Although computed tomography (CT) is more sensitive for the detection of calcifications, MRI is the most accurate technique to access the degree of infection, location, and the evolutionary stage of the parasites6,15). Up to date the serological diagnosis of cysticercosis has been less than satisfactory, giving high false positive and false negative reactions7,13). Enzyme linked immunoabsorbent assay (ELISA) of the cerebrospinal fluid (CSF) and serum enzyme-linked immunoelectrotransfer blotting (ELTB) provide more reliable results, but ELTB findings are positive in only 20% of subjects with a single parenchymal lesion and revert to negative after the cysticercosis died10). Despite the high false positive and negative rates, serological studies may be helpful in the differential diagnosis of NCC and should be used together with clinical and neuroimaging studies. In addition to clinical and neuroimaging studies, an accurate and complete patient history is crucial for NCC identification, particularly in endemic countries.

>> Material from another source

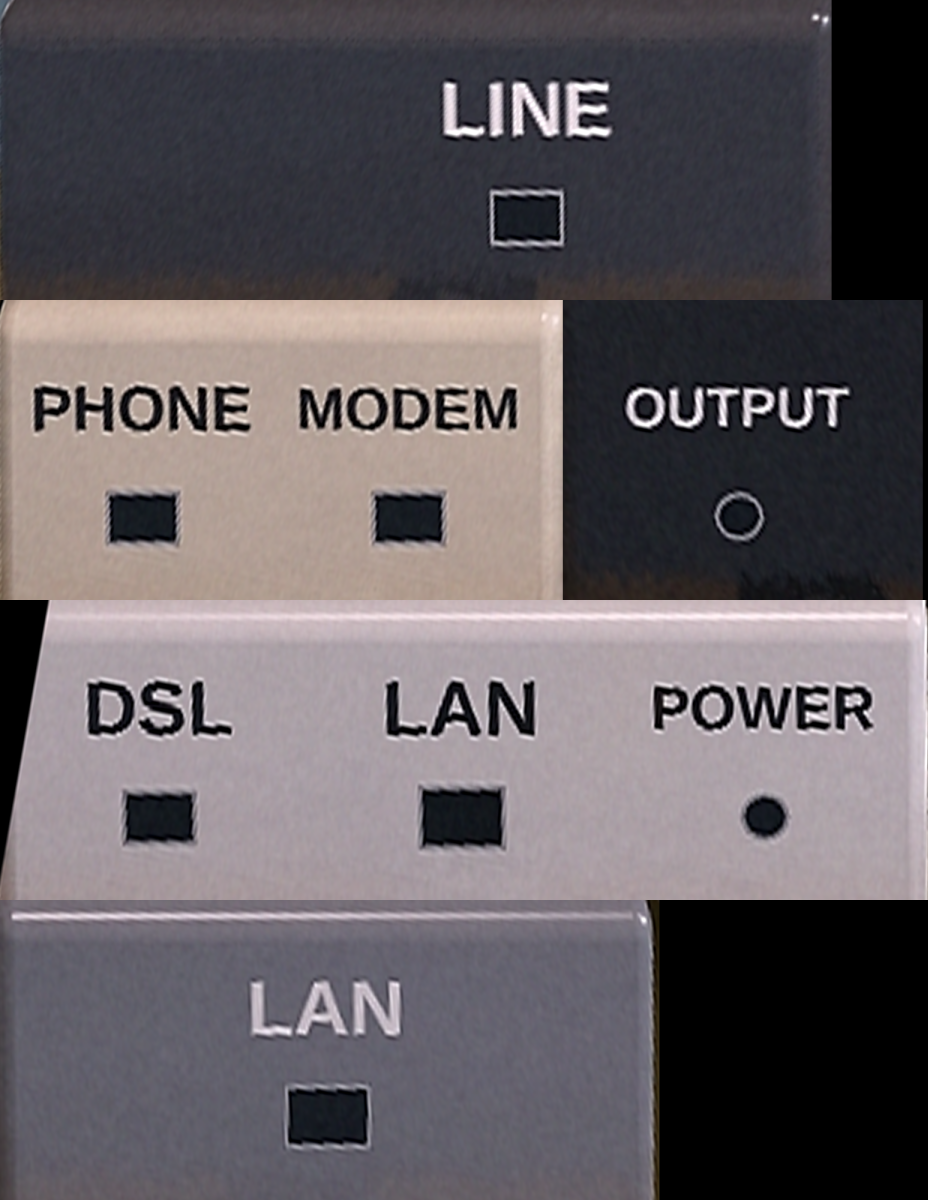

The treatment modalities available to patients with NCC include conservative treatment with antiparasitic drugs such as albendazole or praziquantel, being the first-line therapy in most cases of NCC. In a double-blind, placebo-controlled study of patients with seizures resulting from viable parenchymal cysts, antiparasitic drugs decreased the burden of parasites and was effective in reducing the number of generalized seizure8). In our case, we used a praziquantel for 2 weeks after the operation to eradicate other possible systemic involvements. Corticosteroids are used as adjuncts to cystocidal therapy to alleviate symptoms caused by the death of larvae, which occurs from 2 days to 5 days after initiating therapy14). If the clinical manifestations are caused by local mass effects in the CNS, such as increased intracranial pressure or hydrocephalus, surgical intervention is necessary3). Moreover, even if a solitary NCC is surgically removed, we suggest antiparasitic drugs should be administered to eradicate other possible systemic involvements.
We describe a 71-year-old woman with a NCC involving the pituitary stalk. NCC should be considered in the differential diagnosis of mass lesions in the pituitary stalk. Prompt surgical resection of the juxtasellar lesion is also recommended for accurate diagnosis, to prevent progression of the disease, and to avoid irreversible loss of the visual function.